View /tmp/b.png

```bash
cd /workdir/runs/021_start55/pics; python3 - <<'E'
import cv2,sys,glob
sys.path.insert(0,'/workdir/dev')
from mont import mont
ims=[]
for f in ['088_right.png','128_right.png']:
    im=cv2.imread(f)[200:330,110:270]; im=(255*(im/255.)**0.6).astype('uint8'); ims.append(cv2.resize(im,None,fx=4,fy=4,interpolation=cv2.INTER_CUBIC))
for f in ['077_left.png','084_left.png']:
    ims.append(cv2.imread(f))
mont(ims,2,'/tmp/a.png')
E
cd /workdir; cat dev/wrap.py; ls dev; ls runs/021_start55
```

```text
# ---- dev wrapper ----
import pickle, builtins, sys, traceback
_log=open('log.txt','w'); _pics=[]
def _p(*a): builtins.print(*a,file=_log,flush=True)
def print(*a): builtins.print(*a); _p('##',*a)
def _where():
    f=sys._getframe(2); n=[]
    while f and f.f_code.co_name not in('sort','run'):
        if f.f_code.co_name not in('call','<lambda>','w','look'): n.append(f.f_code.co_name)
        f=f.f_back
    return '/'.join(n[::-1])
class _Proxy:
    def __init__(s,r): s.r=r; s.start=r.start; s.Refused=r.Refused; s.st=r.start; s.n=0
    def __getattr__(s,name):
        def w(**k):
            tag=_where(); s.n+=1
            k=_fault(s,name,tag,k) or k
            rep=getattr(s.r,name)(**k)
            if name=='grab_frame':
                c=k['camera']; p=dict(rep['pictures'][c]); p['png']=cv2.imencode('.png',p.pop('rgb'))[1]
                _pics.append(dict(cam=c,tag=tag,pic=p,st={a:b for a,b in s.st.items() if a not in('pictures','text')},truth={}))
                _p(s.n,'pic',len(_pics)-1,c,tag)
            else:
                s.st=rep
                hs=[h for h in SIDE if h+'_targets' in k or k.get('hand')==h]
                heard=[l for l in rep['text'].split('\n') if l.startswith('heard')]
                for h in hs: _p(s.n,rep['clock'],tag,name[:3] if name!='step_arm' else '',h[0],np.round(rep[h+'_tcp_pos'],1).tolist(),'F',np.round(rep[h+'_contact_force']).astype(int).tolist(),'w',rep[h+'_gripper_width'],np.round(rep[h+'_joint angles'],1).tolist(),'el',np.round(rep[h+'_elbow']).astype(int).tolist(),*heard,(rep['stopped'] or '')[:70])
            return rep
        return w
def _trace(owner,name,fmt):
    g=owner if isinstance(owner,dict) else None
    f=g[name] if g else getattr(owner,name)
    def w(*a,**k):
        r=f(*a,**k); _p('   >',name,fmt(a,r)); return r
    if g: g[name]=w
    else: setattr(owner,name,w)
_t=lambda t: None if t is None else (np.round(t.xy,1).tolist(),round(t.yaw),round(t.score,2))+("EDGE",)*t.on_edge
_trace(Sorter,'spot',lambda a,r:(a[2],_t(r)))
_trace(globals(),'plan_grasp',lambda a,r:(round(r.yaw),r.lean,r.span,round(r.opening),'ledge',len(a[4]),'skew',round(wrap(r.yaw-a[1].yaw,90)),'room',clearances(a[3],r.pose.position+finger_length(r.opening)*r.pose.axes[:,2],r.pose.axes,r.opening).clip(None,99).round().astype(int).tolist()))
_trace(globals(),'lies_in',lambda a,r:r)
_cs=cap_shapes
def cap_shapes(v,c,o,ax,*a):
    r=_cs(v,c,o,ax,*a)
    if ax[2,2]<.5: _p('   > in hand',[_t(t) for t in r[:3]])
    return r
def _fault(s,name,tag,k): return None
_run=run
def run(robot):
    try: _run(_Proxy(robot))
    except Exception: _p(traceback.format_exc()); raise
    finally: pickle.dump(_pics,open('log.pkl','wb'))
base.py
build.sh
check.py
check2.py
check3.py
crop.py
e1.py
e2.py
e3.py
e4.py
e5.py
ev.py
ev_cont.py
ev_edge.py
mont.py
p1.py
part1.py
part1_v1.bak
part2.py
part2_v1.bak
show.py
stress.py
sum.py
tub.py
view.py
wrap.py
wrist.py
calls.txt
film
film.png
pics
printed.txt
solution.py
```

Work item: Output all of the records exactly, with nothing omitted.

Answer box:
View /tmp/b.png

```bash
cd /workdir/runs/021_start55/pics; python3 - <<'E'
import cv2,sys,glob
sys.path.insert(0,'/workdir/dev')
from mont import mont
ims=[]
for f in ['088_right.png','128_right.png']:
    im=cv2.imread(f)[200:330,110:270]; im=(255*(im/255.)**0.6).astype('uint8'); ims.append(cv2.resize(im,None,fx=4,fy=4,interpolation=cv2.INTER_CUBIC))
for f in ['077_left.png','084_left.png']:
    ims.append(cv2.imread(f))
mont(ims,2,'/tmp/a.png')
E
cd /workdir; cat dev/wrap.py; ls dev; ls runs/021_start55
```

```text
# ---- dev wrapper ----
import pickle, builtins, sys, traceback
_log=open('log.txt','w'); _pics=[]
def _p(*a): builtins.print(*a,file=_log,flush=True)
def print(*a): builtins.print(*a); _p('##',*a)
def _where():
    f=sys._getframe(2); n=[]
    while f and f.f_code.co_name not in('sort','run'):
        if f.f_code.co_name not in('call','<lambda>','w','look'): n.append(f.f_code.co_name)
        f=f.f_back
    return '/'.join(n[::-1])
class _Proxy:
    def __init__(s,r): s.r=r; s.start=r.start; s.Refused=r.Refused; s.st=r.start; s.n=0
    def __getattr__(s,name):
        def w(**k):
            tag=_where(); s.n+=1
            k=_fault(s,name,tag,k) or k
            rep=getattr(s.r,name)(**k)
            if name=='grab_frame':
                c=k['camera']; p=dict(rep['pictures'][c]); p['png']=cv2.imencode('.png',p.pop('rgb'))[1]
                _pics.append(dict(cam=c,tag=tag,pic=p,st={a:b for a,b in s.st.items() if a not in('pictures','text')},truth={}))
                _p(s.n,'pic',len(_pics)-1,c,tag)
            else:
                s.st=rep
                hs=[h for h in SIDE if h+'_targets' in k or k.get('hand')==h]
                heard=[l for l in rep['text'].split('\n') if l.startswith('heard')]
                for h in hs: _p(s.n,rep['clock'],tag,name[:3] if name!='step_arm' else '',h[0],np.round(rep[h+'_tcp_pos'],1).tolist(),'F',np.round(rep[h+'_contact_force']).astype(int).tolist(),'w',rep[h+'_gripper_width'],np.round(rep[h+'_joint angles'],1).tolist(),'el',np.round(rep[h+'_elbow']).astype(int).tolist(),*heard,(rep['stopped'] or '')[:70])
            return rep
        return w
def _trace(owner,name,fmt):
    g=owner if isinstance(owner,dict) else None
    f=g[name] if g else getattr(owner,name)
    def w(*a,**k):
        r=f(*a,**k); _p('   >',name,fmt(a,r)); return r
    if g: g[name]=w
    else: setattr(owner,name,w)
_t=lambda t: None if t is None else (np.round(t.xy,1).tolist(),round(t.yaw),round(t.score,2))+("EDGE",)*t.on_edge
_trace(Sorter,'spot',lambda a,r:(a[2],_t(r)))
_trace(globals(),'plan_grasp',lambda a,r:(round(r.yaw),r.lean,r.span,round(r.opening),'ledge',len(a[4]),'skew',round(wrap(r.yaw-a[1].yaw,90)),'room',clearances(a[3],r.pose.position+finger_length(r.opening)*r.pose.axes[:,2],r.pose.axes,r.opening).clip(None,99).round().astype(int).tolist()))
_trace(globals(),'lies_in',lambda a,r:r)
_cs=cap_shapes
def cap_shapes(v,c,o,ax,*a):
    r=_cs(v,c,o,ax,*a)
    if ax[2,2]<.5: _p('   > in hand',[_t(t) for t in r[:3]])
    return r
def _fault(s,name,tag,k): return None
_run=run
def run(robot):
    try: _run(_Proxy(robot))
    except Exception: _p(traceback.format_exc()); raise
    finally: pickle.dump(_pics,open('log.pkl','wb'))
base.py
build.sh
check.py
check2.py
check3.py
crop.py
e1.py
e2.py
e3.py
e4.py
e5.py
ev.py
ev_cont.py
ev_edge.py
mont.py
p1.py
part1.py
part1_v1.bak
part2.py
part2_v1.bak
show.py
stress.py
sum.py
tub.py
view.py
wrap.py
wrist.py
calls.txt
film
film.png
pics
printed.txt
solution.py
```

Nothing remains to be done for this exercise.